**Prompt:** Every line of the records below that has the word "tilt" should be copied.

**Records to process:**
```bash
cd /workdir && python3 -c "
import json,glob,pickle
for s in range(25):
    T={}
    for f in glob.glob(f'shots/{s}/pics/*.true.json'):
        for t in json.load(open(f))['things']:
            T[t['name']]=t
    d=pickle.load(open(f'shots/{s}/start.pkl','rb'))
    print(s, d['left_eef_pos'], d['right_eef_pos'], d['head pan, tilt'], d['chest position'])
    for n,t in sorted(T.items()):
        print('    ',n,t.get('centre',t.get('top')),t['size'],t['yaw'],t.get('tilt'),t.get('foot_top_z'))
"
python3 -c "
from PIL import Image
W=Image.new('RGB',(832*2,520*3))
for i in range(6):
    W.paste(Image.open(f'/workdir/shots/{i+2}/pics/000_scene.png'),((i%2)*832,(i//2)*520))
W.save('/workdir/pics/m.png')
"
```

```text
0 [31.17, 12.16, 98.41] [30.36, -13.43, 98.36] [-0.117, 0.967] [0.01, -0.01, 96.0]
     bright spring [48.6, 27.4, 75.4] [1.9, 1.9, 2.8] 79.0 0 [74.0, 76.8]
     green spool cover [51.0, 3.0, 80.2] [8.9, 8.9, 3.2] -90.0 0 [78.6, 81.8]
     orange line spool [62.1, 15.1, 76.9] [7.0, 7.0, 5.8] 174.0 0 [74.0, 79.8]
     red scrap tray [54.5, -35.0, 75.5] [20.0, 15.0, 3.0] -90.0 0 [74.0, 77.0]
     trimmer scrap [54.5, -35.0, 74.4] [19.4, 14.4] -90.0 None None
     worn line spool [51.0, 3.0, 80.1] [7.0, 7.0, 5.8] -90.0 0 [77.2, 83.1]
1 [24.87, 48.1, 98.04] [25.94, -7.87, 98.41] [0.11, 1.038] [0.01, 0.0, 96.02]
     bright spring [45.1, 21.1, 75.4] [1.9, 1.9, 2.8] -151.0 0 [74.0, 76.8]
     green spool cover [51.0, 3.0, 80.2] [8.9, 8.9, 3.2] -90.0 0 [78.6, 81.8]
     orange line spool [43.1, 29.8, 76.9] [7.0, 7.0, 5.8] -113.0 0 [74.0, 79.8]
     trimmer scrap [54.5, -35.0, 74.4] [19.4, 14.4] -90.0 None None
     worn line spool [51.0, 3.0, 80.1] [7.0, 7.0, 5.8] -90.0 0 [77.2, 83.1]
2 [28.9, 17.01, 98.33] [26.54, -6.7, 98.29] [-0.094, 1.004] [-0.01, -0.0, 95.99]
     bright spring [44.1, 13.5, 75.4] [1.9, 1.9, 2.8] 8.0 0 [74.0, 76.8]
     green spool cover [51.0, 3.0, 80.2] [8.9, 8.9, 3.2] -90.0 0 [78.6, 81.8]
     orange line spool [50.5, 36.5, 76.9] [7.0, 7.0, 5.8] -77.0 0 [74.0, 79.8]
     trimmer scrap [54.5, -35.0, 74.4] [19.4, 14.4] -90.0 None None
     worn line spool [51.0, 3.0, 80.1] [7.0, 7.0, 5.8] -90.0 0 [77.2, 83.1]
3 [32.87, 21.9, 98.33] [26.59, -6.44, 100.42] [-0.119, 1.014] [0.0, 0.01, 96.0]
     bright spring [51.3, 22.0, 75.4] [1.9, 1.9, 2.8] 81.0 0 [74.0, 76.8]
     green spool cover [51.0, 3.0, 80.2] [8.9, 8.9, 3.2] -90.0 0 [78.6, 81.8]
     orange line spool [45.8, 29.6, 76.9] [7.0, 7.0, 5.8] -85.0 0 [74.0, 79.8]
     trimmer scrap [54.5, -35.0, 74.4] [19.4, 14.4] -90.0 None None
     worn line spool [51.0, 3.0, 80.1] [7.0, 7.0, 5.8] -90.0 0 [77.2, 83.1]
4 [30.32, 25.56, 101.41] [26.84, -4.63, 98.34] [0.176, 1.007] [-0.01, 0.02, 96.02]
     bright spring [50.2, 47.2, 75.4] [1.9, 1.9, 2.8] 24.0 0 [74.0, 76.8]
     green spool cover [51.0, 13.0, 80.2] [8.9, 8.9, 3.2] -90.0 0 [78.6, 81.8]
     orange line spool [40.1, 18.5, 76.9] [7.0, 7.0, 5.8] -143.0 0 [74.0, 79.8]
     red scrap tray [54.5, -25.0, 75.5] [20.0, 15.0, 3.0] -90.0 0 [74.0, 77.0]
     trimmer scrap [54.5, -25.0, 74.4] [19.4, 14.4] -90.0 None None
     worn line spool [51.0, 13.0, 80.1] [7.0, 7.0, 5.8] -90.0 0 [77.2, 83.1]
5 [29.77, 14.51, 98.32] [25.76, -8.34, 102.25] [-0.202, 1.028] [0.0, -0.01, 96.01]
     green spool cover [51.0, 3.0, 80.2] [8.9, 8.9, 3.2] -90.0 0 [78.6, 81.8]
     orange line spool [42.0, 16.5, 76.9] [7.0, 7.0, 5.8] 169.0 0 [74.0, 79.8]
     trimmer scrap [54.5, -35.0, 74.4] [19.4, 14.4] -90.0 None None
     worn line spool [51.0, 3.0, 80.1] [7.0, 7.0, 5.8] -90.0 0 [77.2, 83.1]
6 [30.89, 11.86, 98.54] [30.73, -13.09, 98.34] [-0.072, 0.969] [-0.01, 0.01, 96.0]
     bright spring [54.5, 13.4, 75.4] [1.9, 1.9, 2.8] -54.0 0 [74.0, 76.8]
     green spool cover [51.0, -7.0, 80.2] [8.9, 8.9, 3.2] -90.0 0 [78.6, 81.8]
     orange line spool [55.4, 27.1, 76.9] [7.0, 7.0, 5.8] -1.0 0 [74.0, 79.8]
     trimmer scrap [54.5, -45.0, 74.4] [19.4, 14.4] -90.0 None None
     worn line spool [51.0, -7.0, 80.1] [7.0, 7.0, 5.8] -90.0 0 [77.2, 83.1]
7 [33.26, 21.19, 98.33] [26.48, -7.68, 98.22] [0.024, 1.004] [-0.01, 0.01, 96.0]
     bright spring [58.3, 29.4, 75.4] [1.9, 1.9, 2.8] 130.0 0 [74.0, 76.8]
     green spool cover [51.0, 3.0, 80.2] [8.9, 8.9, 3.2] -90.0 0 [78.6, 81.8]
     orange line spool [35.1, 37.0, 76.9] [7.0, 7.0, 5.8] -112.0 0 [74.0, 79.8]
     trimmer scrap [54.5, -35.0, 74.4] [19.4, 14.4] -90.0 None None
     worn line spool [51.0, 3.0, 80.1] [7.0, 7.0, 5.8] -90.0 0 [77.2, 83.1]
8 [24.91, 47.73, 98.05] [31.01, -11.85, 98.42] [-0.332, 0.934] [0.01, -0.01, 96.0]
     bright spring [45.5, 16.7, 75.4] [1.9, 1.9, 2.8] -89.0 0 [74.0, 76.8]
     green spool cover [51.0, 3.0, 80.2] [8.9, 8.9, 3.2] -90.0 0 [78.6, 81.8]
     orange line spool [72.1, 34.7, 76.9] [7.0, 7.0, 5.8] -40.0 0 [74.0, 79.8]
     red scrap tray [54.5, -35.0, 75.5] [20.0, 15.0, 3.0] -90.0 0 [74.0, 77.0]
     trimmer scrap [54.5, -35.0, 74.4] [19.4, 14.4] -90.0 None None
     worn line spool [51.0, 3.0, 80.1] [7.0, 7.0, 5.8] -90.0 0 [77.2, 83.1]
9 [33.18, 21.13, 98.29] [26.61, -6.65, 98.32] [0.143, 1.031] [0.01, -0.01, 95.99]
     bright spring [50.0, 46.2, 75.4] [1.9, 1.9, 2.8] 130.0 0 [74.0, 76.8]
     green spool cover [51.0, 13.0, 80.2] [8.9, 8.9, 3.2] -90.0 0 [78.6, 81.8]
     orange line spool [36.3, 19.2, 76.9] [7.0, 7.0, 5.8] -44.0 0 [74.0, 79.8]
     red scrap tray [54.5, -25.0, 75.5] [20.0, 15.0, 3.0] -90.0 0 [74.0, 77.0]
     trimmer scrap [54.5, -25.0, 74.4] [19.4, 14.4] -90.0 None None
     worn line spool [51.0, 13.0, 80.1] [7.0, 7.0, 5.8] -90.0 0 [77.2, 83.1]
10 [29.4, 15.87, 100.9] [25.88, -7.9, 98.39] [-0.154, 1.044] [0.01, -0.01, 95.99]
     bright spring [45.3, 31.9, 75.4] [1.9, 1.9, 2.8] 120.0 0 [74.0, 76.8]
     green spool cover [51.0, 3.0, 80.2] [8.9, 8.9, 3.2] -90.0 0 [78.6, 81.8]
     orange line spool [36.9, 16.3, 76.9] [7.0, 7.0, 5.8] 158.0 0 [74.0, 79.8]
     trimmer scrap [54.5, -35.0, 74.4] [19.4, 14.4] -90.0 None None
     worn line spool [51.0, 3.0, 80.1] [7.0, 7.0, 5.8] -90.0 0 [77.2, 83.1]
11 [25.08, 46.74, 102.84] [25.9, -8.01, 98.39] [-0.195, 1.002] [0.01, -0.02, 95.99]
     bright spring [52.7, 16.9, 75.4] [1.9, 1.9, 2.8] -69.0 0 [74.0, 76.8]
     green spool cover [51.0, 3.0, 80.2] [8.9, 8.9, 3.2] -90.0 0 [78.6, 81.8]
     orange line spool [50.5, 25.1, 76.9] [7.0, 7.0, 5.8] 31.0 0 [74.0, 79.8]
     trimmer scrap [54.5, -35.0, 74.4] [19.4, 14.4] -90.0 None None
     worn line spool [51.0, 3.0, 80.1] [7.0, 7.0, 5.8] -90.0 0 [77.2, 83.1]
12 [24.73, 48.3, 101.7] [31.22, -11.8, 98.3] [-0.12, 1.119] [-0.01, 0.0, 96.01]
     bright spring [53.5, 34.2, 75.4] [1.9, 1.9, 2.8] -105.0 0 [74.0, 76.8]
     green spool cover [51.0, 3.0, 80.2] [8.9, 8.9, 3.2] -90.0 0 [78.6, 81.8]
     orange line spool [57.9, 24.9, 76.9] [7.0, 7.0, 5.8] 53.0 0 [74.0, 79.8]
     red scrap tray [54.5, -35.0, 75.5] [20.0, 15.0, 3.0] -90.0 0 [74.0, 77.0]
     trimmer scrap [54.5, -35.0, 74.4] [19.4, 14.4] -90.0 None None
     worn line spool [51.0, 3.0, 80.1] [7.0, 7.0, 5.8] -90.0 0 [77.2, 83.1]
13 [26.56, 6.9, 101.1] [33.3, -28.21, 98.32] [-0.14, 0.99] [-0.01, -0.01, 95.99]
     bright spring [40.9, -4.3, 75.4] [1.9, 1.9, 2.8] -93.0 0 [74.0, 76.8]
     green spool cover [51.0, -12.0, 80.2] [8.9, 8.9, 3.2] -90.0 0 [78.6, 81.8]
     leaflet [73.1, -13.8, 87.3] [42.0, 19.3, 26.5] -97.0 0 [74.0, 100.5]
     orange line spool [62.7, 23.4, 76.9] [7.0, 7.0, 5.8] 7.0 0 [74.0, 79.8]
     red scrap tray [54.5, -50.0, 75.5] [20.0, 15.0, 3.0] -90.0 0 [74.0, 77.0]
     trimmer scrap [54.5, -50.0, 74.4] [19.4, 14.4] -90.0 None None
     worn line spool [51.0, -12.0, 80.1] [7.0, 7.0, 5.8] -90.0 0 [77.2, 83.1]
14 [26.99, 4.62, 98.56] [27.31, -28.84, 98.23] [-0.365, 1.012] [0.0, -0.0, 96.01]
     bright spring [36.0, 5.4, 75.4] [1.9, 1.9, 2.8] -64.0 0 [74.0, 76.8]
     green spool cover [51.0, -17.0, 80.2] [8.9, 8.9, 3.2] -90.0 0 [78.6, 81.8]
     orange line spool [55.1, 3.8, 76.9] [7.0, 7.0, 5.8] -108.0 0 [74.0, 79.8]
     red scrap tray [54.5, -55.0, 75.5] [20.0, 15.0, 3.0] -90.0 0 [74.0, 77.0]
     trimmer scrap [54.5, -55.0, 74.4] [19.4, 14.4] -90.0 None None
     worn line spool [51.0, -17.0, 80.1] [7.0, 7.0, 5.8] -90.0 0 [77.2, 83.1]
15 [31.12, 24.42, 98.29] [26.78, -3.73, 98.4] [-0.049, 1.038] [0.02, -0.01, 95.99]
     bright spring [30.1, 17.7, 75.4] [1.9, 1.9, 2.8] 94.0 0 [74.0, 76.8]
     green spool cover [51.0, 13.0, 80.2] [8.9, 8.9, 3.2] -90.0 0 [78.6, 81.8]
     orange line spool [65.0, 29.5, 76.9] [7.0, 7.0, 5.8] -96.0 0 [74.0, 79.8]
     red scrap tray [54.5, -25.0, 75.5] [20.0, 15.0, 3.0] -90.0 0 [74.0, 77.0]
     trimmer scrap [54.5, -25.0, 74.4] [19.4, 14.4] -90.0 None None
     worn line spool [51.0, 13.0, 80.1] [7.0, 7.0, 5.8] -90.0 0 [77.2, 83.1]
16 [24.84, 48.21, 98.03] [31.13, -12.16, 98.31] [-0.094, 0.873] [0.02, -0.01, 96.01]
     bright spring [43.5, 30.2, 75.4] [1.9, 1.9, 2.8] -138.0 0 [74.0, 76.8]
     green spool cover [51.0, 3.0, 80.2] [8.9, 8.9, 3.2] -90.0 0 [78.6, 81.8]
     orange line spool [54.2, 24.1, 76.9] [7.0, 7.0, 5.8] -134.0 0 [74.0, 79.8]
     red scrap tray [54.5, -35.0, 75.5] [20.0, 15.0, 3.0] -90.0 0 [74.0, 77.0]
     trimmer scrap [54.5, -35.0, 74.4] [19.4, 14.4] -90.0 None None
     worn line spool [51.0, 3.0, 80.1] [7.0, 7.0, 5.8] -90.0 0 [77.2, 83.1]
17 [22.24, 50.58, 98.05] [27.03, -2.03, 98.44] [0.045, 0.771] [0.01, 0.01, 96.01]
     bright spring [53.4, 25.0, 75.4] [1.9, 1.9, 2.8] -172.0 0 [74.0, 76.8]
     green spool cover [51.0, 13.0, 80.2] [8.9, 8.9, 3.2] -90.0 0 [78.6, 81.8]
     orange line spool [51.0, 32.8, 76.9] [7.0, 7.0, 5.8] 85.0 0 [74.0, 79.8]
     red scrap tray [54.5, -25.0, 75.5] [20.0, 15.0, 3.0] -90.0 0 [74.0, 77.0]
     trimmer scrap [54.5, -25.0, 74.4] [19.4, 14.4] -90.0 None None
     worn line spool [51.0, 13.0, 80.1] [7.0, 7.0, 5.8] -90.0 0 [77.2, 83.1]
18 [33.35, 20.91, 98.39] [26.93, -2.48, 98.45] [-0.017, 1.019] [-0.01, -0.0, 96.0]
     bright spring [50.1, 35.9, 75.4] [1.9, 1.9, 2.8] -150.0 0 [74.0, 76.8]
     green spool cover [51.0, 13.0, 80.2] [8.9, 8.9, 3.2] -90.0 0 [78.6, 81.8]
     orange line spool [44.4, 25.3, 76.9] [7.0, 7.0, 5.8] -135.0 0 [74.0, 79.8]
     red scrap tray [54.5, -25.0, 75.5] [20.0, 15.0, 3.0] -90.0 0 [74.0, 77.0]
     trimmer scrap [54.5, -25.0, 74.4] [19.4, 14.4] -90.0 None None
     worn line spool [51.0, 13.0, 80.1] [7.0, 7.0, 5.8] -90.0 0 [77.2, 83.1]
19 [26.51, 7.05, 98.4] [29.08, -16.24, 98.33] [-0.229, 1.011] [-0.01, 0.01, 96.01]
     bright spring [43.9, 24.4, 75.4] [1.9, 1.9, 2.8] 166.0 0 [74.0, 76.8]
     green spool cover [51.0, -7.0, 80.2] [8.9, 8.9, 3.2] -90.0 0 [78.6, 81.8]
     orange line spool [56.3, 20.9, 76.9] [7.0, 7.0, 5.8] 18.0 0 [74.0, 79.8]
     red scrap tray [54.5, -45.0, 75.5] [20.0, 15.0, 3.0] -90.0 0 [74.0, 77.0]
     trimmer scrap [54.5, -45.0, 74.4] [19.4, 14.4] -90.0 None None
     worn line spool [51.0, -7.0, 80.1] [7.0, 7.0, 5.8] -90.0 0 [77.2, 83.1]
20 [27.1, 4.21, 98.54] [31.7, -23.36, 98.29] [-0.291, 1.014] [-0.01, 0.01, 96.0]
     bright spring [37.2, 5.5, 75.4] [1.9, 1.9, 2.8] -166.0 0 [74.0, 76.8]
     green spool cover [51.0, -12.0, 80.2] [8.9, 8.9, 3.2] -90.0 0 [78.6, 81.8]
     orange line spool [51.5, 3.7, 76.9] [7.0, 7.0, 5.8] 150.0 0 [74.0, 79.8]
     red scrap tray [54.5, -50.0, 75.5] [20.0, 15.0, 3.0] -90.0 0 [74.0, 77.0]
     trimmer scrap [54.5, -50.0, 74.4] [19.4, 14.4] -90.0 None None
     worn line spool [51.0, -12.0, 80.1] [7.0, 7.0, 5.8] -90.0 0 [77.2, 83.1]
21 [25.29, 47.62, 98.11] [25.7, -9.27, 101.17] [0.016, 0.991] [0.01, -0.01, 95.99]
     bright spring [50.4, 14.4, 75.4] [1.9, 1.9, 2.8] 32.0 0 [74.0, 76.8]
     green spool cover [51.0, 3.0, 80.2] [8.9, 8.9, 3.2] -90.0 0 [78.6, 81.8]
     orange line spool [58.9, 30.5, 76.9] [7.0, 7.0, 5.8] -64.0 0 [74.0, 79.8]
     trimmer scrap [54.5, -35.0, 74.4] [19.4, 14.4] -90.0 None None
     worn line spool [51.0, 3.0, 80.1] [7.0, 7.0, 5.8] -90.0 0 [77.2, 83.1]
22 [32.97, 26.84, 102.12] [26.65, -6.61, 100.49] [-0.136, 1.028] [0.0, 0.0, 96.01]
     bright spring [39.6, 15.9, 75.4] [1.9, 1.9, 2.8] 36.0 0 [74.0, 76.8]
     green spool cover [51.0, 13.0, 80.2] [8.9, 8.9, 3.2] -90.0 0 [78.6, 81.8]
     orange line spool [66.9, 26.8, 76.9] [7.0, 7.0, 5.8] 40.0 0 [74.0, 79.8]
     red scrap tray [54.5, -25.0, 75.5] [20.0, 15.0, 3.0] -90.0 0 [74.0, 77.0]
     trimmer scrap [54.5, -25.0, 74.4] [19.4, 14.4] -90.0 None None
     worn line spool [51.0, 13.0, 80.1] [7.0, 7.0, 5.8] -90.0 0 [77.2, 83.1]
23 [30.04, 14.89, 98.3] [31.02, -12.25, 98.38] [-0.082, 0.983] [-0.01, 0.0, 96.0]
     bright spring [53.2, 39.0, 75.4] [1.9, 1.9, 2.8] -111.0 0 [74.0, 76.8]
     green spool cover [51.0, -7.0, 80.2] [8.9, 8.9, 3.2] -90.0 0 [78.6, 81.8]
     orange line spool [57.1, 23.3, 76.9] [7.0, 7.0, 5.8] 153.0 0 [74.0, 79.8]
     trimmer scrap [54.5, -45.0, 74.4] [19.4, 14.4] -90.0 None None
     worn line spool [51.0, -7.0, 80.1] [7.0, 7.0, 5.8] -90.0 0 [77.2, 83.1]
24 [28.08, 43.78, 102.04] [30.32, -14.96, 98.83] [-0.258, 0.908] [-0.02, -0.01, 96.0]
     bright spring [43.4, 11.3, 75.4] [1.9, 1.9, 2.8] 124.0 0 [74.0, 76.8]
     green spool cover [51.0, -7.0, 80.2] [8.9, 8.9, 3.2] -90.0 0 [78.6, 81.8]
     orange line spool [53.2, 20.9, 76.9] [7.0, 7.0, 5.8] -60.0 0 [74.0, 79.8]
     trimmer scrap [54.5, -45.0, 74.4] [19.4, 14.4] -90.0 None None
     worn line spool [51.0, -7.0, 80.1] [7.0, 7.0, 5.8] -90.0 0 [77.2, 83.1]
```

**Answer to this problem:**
    print(s, d['left_eef_pos'], d['right_eef_pos'], d['head pan, tilt'], d['chest position'])
        print('    ',n,t.get('centre',t.get('top')),t['size'],t['yaw'],t.get('tilt'),t.get('foot_top_z'))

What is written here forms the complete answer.